Reactions to Google Glass

Google Glass is in the news a lot: it’s what they call “wearable” computing. Computing on things you wear, like glasses or watches. Like the smartphone, the Glass has a camera, GPS, Internet connectivity and understands voice commands. Glass (like spectacles) is always pointed at whatever it is you are looking at. Which is why you can give it instructions like “Glass, take a photo”. Or ask for info or ask for directions. With Glass, Google even managed to project info/directions on your, er, glasses without blocking your vision!

Ok, so that’s the gist of the device itself. Only 8,000 units in circulation (to handpicked applicants) and yet there have been strong reactions. The reaction about Glass’s impact on knowledge/education was:
“The idea is that we will all be better off if we’re always connected to the web, always on, and have uninterrupted and instantaneous access to it and humanity’s “knowledge.”…I think, though, that is a terribly deluded and shallow understanding of what it means to “learn” about something.”

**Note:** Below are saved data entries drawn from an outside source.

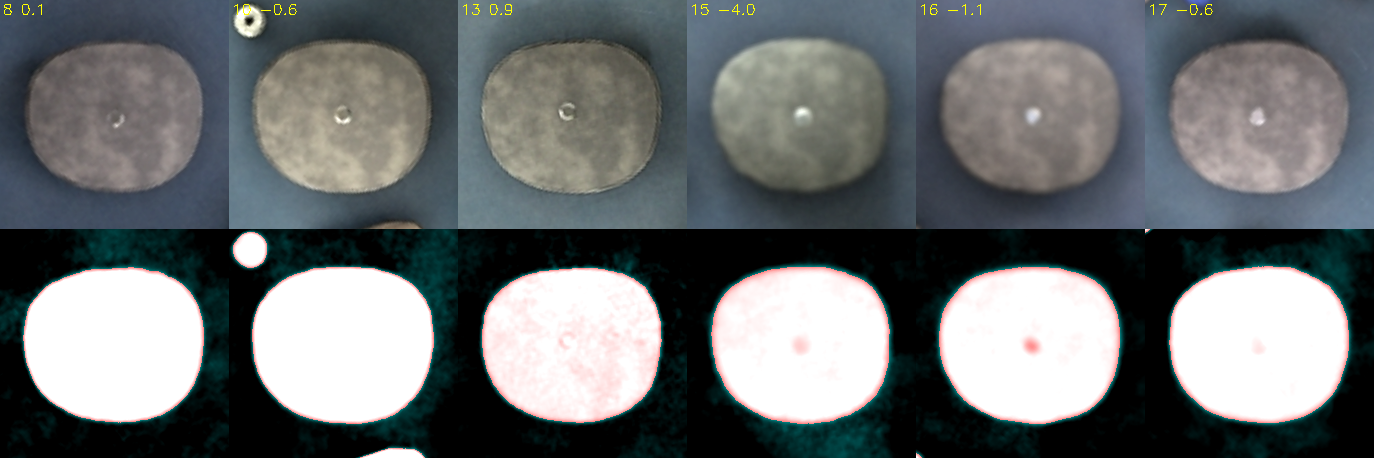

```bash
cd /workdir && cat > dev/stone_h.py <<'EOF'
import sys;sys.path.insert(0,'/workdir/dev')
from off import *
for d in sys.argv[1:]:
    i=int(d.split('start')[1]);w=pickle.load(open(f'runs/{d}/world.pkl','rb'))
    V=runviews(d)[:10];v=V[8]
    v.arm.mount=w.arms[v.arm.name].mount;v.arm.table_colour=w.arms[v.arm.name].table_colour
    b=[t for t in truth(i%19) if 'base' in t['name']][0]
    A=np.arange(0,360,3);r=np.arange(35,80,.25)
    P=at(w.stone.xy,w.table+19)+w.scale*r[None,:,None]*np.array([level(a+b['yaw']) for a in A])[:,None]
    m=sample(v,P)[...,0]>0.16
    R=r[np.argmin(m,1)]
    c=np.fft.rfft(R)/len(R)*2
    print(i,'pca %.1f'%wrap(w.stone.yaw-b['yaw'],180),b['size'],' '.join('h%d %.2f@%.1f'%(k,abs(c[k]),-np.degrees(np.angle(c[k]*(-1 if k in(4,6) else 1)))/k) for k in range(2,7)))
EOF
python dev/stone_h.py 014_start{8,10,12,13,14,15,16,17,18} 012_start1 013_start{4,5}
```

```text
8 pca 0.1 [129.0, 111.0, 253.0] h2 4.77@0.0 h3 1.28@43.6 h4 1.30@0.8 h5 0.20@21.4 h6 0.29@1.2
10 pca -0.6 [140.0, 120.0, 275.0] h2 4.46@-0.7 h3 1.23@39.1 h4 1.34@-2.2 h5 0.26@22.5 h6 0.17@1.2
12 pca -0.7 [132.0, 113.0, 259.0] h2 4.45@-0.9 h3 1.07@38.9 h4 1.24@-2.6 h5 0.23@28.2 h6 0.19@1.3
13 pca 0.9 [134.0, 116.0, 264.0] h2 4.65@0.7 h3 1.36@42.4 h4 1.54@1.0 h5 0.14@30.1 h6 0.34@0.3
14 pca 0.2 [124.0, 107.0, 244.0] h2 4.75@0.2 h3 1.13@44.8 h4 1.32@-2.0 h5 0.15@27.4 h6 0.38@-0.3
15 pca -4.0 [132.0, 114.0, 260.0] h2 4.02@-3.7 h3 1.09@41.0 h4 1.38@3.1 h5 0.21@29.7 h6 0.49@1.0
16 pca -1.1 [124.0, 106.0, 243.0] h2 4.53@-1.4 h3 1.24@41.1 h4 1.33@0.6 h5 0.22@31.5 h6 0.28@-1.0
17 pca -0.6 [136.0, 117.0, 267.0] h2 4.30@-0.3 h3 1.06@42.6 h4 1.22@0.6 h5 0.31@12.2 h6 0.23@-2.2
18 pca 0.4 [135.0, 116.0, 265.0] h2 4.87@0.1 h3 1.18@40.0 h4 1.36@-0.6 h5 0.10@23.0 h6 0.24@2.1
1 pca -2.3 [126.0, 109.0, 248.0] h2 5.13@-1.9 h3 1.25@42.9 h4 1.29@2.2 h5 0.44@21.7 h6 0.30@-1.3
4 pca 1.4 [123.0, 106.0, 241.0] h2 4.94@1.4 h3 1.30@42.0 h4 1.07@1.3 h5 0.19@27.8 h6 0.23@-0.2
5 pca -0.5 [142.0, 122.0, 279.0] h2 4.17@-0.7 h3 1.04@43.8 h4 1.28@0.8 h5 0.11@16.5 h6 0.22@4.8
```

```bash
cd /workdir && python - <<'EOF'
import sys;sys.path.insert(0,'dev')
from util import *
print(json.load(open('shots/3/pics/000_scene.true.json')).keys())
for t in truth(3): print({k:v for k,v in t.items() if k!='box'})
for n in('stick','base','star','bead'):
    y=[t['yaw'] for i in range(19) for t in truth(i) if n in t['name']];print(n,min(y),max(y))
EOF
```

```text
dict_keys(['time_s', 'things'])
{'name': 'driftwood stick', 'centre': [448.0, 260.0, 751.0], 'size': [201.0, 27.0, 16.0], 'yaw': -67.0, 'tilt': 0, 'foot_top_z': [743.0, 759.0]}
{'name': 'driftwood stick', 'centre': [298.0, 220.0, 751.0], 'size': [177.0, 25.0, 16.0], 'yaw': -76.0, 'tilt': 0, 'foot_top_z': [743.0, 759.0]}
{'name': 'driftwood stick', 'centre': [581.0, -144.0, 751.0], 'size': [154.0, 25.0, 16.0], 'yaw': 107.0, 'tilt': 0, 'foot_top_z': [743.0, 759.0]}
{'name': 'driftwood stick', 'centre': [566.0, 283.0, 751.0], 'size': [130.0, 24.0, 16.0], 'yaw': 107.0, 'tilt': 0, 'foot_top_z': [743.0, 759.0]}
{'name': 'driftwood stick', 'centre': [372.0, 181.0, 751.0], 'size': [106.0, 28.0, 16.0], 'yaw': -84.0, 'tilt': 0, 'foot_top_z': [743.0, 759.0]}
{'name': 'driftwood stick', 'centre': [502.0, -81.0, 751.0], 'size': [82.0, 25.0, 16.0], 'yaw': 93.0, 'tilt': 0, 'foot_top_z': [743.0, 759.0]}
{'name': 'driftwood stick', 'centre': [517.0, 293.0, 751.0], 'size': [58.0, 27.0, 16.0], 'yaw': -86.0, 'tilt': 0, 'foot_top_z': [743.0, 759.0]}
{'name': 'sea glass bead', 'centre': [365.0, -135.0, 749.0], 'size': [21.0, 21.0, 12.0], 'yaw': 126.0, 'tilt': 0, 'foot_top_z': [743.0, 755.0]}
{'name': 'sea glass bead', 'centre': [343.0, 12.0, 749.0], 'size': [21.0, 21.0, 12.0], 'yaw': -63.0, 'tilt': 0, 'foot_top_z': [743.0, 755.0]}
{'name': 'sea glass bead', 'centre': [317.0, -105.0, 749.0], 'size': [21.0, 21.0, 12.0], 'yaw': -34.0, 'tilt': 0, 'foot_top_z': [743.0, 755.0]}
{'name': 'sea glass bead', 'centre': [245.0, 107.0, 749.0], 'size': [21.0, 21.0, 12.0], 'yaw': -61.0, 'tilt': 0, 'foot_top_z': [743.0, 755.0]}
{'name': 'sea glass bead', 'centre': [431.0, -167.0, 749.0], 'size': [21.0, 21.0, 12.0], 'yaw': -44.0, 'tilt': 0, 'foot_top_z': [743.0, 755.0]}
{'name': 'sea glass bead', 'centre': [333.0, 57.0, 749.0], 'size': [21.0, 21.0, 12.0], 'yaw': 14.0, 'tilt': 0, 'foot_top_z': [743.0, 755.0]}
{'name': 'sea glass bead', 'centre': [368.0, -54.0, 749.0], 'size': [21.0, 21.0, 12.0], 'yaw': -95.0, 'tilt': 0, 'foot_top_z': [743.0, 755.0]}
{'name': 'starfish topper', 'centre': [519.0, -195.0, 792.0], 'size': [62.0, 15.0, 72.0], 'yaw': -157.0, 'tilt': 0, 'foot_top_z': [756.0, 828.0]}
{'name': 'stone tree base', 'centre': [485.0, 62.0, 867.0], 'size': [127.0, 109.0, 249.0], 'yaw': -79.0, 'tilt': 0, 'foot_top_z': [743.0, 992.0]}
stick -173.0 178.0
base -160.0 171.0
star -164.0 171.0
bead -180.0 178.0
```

Others worry about its impact on privacy: unlike conventional devices, you wouldn’t even know when someone is taking pics/videos/recording, they argue. The next worry is whether anonymity is lost? After all, the camera sees, and soon some facial recognition technology could identify even complete strangers for you (Such technologies already exist; but neither Facebook nor Google want to use them…yet. But for how long will it be before someone crosses that Rubicon? Didn’t Eric Schmidt, Google’s ex-CEO, once say “Google’s policy is to get right up to the creepy line and not cross it.”)

Then there is the impact on social etiquette. Scott Adams described it as “spatial smearing”, as in when two people are in the same room but one is mentally some place else. Glass would take that to a whole new level:
“At least with smartphones you can tell when someone's mind is elsewhere. But how happy will you be when you are having a conversation in person and your friend keeps glancing up to watch his little projection screen inside his glasses?”

Adams always likes to provoke you to make you think. In another blog, he wrote (only half-jokingly):
“I see the iWatch as the next phase in our evolution to full cyborg status. I want my Google glasses, iWatch, smartphone, and anything else you want to attach to my body. Frankly, I'm tired of being nothing but a skin-bag full of decaying organs. I want to be the machine I was always meant to be. That prospect excites me.”

Is Adams’ (second) view going to the majority view? Will Glass go the way Helen Keller way: “The heresy of one age becomes the orthodoxy of the next”?